Welcome to Data Points, I am Brian Hamilton
This morning the all important ISM Manufacturing Index was released. This forward looking report has a long track record of accurately gauging the direction of production, employment, new orders, inventories, prices, imports, and exports.
Source: Bloomberg.com
As you can see in the chart below, the ISM index was hurting for a long period of time, from 2014 to 2016 the index suffered a sustained dip, but the index began to bounce back in the early part of 2017.
There were several reasons for the index's improvement; increasing energy prices, a weak dollar, and the expansion of both the global and domestic economies.
This morning's report came in at a reading of 59.1, slightly below last months revised reading of 59.3, but ahead of the expected reading of 58.6.

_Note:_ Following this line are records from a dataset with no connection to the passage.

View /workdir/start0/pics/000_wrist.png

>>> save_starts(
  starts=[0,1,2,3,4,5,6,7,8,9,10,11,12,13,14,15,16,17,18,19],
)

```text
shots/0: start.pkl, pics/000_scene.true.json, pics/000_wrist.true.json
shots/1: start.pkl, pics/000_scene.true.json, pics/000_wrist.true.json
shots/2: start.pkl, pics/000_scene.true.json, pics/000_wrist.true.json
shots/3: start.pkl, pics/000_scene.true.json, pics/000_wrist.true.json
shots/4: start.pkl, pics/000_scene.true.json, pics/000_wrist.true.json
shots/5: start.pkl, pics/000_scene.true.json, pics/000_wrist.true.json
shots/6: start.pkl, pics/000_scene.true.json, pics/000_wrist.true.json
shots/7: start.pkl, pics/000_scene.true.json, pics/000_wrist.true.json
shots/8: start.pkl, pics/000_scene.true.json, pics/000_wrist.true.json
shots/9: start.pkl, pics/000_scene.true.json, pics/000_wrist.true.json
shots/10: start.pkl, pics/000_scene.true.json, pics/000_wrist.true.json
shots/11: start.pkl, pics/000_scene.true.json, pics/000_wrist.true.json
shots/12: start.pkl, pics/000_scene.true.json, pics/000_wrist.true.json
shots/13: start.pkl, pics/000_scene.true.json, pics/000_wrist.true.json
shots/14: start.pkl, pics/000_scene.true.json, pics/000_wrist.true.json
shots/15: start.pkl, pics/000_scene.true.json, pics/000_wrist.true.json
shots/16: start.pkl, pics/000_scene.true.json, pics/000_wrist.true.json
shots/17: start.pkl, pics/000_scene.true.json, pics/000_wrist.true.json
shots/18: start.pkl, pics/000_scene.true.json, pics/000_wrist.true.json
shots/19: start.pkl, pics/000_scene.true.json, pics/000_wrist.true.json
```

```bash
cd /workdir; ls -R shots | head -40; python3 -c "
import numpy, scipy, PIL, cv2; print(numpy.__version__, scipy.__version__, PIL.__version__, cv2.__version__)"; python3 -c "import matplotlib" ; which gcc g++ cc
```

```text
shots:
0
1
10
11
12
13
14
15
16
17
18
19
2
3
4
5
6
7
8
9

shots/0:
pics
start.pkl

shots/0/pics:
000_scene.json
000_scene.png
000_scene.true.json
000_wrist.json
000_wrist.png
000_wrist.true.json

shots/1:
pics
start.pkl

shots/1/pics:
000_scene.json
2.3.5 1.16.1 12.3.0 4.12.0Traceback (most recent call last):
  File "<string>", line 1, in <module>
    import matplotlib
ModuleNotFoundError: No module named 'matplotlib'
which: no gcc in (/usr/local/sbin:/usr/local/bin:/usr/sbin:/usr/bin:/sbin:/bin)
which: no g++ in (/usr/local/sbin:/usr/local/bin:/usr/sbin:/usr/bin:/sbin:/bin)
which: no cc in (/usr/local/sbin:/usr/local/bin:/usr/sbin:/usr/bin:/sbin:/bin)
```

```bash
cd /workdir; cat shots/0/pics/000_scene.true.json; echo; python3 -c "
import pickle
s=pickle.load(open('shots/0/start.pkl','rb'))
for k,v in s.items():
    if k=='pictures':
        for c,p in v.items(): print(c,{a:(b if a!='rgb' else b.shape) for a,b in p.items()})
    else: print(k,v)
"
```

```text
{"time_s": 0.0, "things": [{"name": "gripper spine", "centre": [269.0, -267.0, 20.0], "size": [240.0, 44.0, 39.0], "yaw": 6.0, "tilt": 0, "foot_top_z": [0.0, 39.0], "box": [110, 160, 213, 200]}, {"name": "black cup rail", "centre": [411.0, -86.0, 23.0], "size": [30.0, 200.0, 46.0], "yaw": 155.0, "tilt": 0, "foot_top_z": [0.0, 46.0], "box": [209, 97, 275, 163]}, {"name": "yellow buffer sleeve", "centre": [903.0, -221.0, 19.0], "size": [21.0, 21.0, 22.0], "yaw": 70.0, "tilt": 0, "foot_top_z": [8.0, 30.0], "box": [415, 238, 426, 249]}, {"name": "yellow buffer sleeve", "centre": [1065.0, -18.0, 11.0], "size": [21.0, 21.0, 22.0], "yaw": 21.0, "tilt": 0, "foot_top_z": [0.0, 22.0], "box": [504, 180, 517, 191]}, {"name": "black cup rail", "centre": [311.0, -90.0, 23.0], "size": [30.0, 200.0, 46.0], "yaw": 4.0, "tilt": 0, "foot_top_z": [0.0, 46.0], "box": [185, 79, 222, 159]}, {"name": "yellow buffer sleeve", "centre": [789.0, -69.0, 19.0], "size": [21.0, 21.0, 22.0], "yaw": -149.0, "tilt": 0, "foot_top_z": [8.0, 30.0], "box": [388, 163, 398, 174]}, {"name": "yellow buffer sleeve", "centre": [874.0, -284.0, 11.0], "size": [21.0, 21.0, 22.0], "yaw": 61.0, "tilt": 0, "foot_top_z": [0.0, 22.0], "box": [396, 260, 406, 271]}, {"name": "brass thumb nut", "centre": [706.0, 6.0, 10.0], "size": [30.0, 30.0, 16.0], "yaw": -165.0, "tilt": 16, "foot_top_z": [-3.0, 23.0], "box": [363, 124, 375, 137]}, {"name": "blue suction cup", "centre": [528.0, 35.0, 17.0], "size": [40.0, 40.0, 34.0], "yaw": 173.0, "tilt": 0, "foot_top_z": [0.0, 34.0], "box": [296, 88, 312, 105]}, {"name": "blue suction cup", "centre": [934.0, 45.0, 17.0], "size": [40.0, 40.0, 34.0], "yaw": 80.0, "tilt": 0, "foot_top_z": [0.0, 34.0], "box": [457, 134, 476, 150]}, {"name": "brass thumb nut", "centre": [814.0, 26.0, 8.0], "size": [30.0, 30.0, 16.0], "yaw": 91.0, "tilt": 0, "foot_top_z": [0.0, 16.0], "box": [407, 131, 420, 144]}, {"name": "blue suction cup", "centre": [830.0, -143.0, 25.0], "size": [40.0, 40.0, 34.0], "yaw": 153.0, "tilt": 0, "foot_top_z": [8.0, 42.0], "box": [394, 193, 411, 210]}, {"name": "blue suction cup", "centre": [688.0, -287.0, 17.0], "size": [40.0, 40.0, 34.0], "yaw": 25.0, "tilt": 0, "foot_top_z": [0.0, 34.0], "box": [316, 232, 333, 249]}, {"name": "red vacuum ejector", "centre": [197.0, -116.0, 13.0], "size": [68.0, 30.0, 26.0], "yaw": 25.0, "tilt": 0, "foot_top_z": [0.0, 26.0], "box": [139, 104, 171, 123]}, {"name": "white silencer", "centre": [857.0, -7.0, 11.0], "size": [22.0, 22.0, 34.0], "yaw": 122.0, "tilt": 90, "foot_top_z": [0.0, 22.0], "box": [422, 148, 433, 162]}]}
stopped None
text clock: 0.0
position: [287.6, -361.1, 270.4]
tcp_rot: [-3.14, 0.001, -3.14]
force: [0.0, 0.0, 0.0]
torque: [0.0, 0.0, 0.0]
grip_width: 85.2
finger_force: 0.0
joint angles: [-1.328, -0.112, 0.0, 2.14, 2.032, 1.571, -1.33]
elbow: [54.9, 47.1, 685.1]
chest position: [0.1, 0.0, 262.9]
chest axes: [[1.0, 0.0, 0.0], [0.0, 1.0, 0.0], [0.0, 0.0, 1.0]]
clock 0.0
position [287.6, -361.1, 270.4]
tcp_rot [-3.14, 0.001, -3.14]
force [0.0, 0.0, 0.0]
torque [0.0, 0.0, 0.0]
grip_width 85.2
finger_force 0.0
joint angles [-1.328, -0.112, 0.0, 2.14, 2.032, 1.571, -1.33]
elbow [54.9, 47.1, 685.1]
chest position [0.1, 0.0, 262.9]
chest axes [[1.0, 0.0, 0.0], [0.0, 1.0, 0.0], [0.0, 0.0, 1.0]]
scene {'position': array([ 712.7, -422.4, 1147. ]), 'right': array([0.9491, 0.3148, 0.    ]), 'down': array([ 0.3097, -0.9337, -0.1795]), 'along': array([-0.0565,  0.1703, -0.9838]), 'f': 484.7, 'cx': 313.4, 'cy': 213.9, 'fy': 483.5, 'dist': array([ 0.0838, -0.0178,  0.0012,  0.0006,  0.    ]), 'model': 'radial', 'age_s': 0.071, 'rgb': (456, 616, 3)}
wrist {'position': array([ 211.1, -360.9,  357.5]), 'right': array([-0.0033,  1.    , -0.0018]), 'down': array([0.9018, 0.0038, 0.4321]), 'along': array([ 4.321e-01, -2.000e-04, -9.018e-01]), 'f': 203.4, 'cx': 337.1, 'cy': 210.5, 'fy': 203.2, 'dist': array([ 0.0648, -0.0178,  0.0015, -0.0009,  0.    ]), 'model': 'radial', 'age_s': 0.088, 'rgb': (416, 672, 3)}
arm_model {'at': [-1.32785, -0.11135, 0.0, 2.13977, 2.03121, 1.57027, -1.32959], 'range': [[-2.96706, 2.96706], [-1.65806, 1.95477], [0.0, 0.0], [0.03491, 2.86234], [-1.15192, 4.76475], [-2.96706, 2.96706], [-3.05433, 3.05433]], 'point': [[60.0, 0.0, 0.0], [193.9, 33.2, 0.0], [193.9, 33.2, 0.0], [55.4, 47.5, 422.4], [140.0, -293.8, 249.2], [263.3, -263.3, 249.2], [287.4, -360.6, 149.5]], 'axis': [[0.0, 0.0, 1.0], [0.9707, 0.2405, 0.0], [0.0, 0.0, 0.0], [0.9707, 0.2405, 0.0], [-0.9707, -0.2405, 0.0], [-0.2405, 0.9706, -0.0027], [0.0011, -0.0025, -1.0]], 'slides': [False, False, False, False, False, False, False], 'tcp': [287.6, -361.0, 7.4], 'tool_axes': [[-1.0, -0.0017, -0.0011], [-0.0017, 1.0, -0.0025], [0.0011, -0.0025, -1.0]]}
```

The report also revealed that new orders continued to rush in as the index showed a reading of 65.4 in January, the best reading in 10 years. Also backlogs remained at high levels with a reading of 56.2.
This data confirms that overall factory sector trends remain red hot.
Further, this overall strong report from the ISM is a positive future indicator for the industrial, factory, manufacturing, and production segments of the economy.
Specifically, Industrial companies like Caterpillar (NYSE:CAT), H & E Equipment, Colfax Corp, and Applied Industrial Technologies, all of whom currently carry a Zacks Rank #1 Strong Buy rating will benefit from this report.